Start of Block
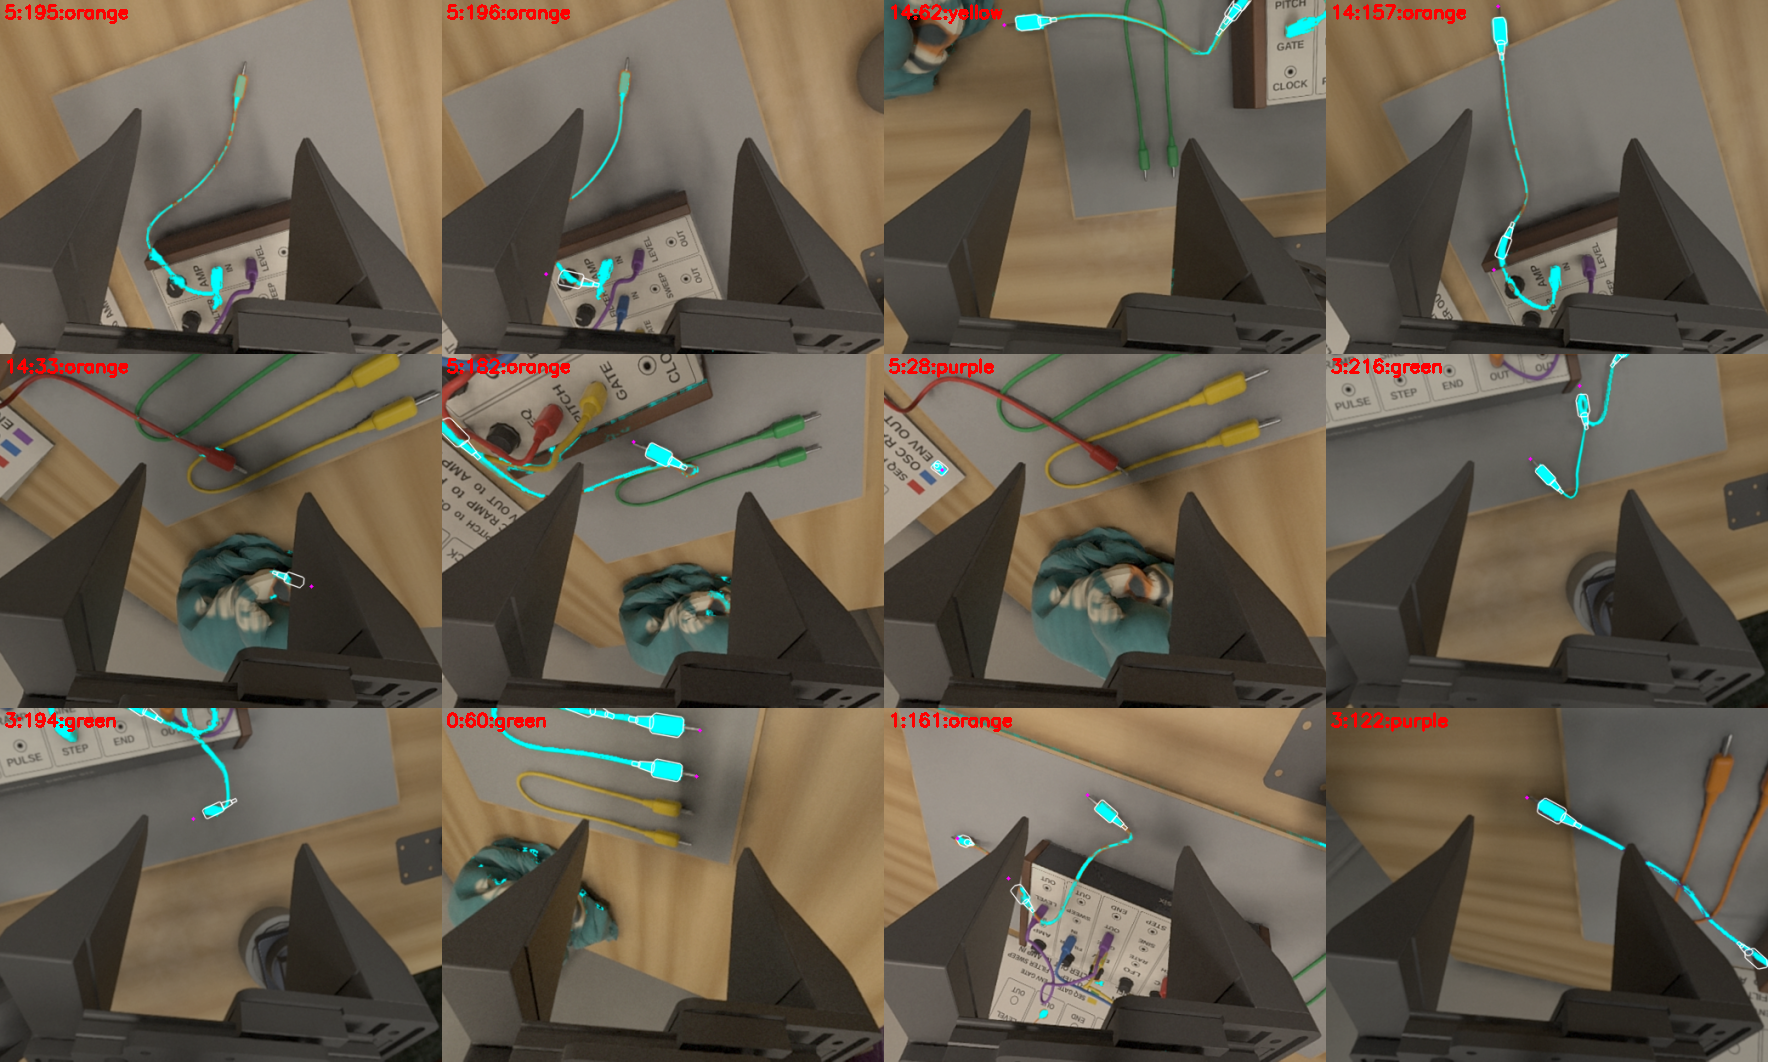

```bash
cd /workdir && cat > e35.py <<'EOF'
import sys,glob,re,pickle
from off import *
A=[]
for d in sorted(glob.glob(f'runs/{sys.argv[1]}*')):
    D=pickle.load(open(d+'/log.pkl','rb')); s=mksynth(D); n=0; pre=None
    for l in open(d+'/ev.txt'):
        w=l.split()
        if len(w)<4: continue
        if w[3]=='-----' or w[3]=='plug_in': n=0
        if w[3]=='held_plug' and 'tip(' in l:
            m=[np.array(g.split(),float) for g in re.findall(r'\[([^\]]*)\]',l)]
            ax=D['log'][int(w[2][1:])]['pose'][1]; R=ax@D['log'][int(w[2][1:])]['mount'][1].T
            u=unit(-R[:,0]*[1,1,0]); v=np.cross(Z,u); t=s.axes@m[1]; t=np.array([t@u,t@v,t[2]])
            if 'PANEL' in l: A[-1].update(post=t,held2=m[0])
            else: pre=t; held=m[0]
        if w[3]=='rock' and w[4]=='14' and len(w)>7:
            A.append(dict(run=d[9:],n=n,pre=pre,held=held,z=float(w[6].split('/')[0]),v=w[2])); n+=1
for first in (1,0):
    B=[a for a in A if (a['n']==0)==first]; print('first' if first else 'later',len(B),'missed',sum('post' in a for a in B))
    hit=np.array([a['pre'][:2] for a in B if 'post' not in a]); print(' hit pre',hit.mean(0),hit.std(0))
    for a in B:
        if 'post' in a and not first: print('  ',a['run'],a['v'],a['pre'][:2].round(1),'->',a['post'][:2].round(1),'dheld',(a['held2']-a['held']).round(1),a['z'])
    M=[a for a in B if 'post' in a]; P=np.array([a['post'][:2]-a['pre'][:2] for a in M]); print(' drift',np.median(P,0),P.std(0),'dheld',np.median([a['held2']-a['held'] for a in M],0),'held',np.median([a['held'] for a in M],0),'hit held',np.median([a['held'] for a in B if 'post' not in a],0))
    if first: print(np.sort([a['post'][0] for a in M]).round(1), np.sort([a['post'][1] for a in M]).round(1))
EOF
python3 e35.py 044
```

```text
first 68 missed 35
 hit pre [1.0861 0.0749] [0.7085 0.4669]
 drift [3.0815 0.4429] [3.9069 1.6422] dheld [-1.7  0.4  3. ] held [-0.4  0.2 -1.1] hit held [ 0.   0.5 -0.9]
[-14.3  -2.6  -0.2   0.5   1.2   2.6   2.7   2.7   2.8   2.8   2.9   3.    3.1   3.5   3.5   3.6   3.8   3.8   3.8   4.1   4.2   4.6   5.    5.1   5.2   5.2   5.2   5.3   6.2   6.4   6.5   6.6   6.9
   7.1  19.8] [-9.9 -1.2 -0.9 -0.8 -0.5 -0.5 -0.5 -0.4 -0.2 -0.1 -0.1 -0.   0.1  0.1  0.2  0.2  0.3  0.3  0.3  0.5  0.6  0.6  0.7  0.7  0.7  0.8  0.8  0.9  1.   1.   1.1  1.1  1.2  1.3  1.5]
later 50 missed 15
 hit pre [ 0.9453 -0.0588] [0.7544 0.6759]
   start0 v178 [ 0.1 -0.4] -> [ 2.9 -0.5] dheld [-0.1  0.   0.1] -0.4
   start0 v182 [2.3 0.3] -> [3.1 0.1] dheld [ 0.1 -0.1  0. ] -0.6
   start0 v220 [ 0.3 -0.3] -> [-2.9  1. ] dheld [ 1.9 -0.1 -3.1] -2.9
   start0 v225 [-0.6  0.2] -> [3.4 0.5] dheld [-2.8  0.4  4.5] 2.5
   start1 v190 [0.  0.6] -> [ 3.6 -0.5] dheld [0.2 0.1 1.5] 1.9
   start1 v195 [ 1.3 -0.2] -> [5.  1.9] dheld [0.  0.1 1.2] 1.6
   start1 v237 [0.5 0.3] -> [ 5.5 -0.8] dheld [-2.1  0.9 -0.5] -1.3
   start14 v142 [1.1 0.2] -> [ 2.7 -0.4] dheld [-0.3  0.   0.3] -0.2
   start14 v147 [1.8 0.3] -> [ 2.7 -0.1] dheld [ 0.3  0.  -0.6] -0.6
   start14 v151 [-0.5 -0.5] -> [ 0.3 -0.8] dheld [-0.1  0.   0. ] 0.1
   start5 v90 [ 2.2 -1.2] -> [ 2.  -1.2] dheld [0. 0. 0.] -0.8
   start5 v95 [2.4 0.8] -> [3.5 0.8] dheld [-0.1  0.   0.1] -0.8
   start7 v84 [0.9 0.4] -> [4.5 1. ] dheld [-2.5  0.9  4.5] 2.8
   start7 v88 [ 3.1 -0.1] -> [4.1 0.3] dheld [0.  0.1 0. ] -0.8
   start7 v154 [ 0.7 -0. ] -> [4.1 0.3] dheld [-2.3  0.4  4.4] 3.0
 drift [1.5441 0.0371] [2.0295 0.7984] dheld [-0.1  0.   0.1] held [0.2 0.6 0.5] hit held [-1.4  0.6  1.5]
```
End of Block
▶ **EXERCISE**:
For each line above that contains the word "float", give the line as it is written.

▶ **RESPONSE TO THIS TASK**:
            m=[np.array(g.split(),float) for g in re.findall(r'\[([^\]]*)\]',l)]
            A.append(dict(run=d[9:],n=n,pre=pre,held=held,z=float(w[6].split('/')[0]),v=w[2])); n+=1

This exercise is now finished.